The political economist Karl Polanyi detailed in his masterpiece The Great Transformation that markets do not—and cannot—exist without governance. By trying to limit the public sector’s economic role as much as possible, we ended up with too much uncoordinated, conflicting, and ineffectual government action, on the one hand. On the other hand, we abdicated economic governance to the C-suites, where corporate executives make decisions in the interest of owners rather than the public.

The solution is not to maintain this outmoded insistence that the problem is government interference. Instead, we need to take collective responsibility for the difficult work of creating the kind of just, sustainable economy that we deserve. The way we do so is through our public institutions. Despite their many shortcomings, they are orders of magnitude more accountable and more transparent than corporations. Of course it is hard work. Yes, things will go wrong. But there is no magic solution if only we “leave it to the market.” C.D. Howe, Canada’s legendary former minister of trade and commerce, didn’t shirk from the difficulty of managing Canada’s economy through the Second World War. Neither should we.

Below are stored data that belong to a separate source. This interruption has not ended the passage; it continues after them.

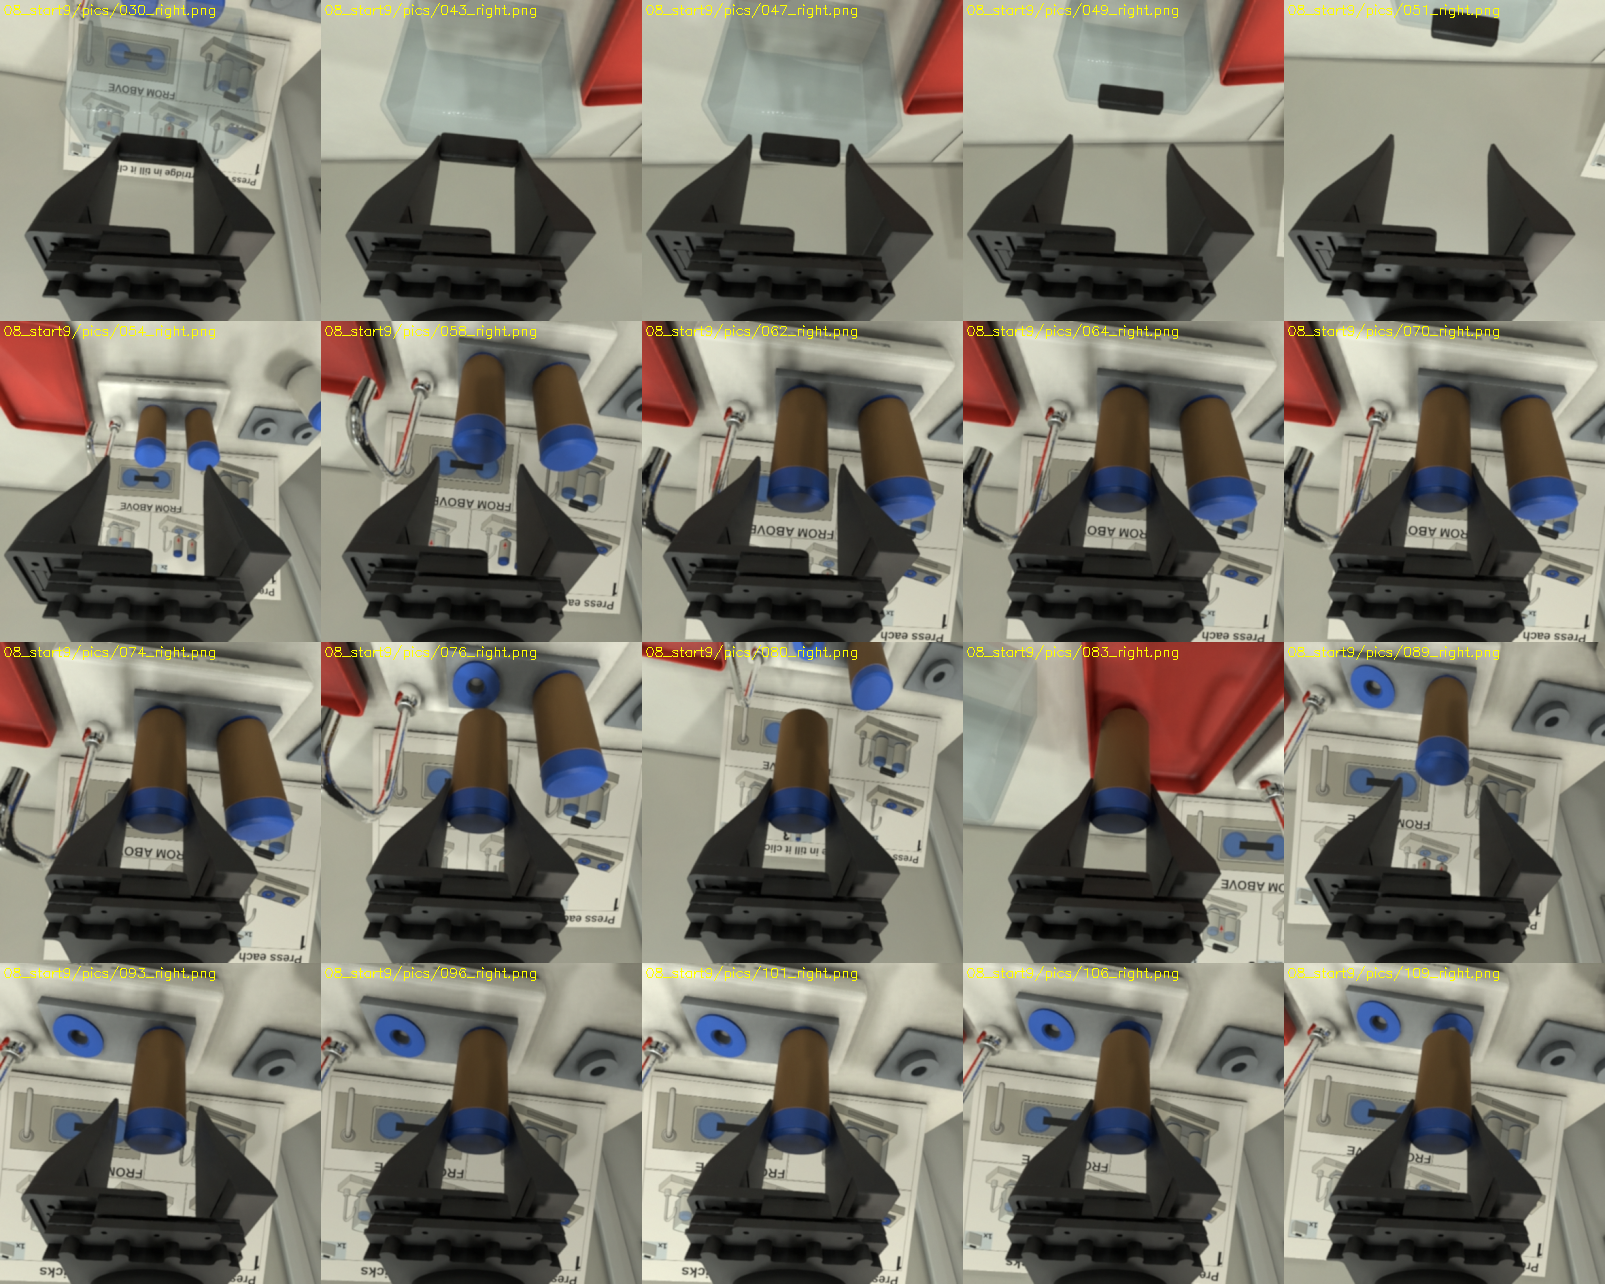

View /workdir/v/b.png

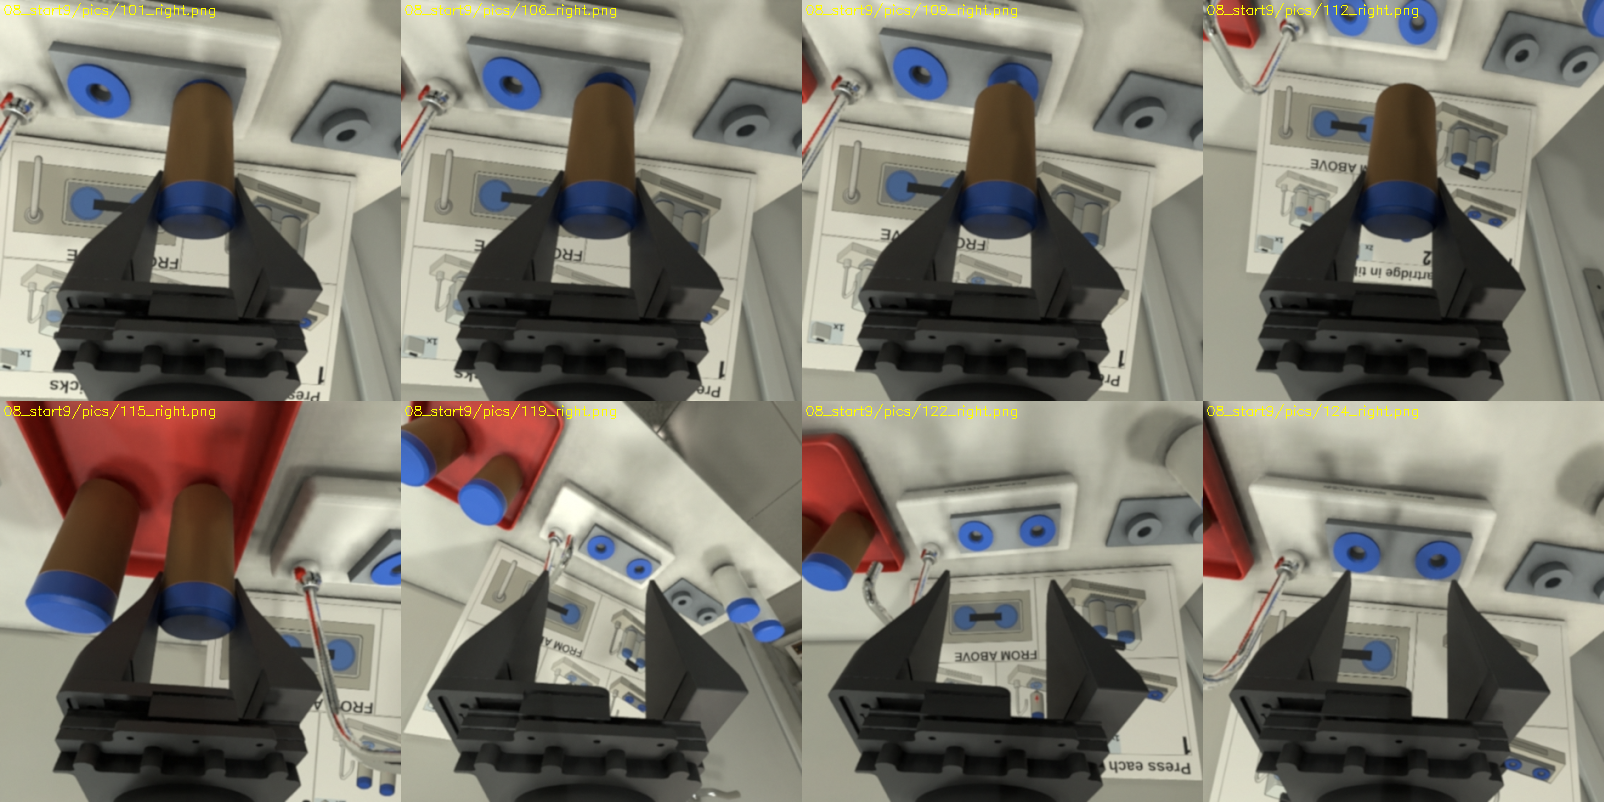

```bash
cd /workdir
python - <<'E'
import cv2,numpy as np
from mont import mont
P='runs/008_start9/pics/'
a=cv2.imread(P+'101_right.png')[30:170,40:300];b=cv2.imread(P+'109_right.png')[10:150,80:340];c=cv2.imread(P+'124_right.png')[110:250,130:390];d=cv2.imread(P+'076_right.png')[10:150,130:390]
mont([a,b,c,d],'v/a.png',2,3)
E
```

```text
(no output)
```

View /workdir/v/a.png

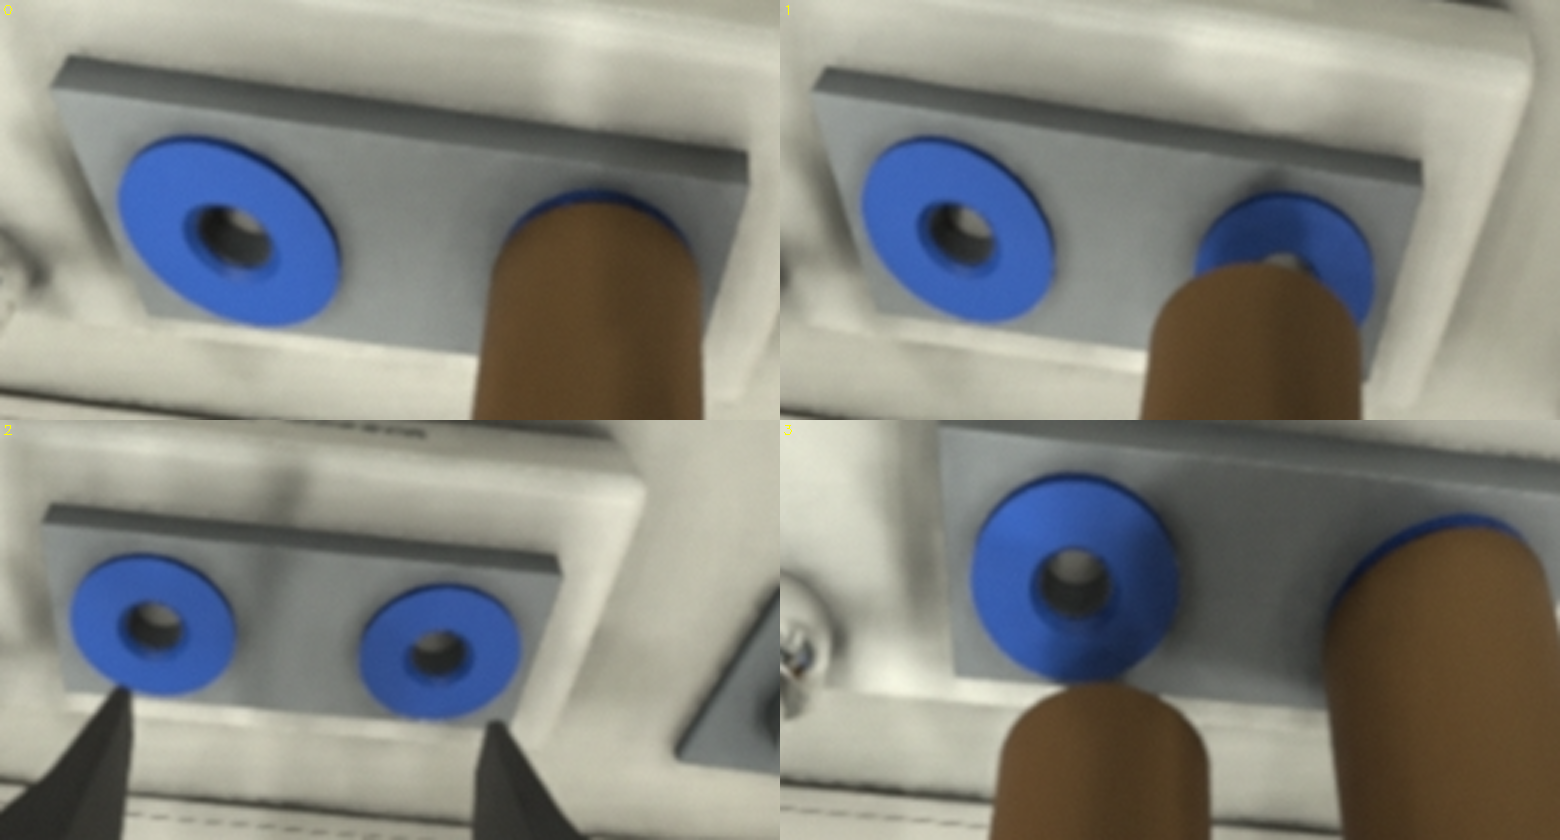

The 2024 budget does not get us anywhere near the kind of public leadership that we need. But the increase to capital gains taxes is an important, if minor, reversal of tax cuts that increased the wealth and power of the richest families at the expense of everyone else. That increase needs to be defended against the vested interests that will refuse any challenge to their power.

D.T. Cochrane is senior economist with the Canadian Labour Congress, Canada’s largest labour organization.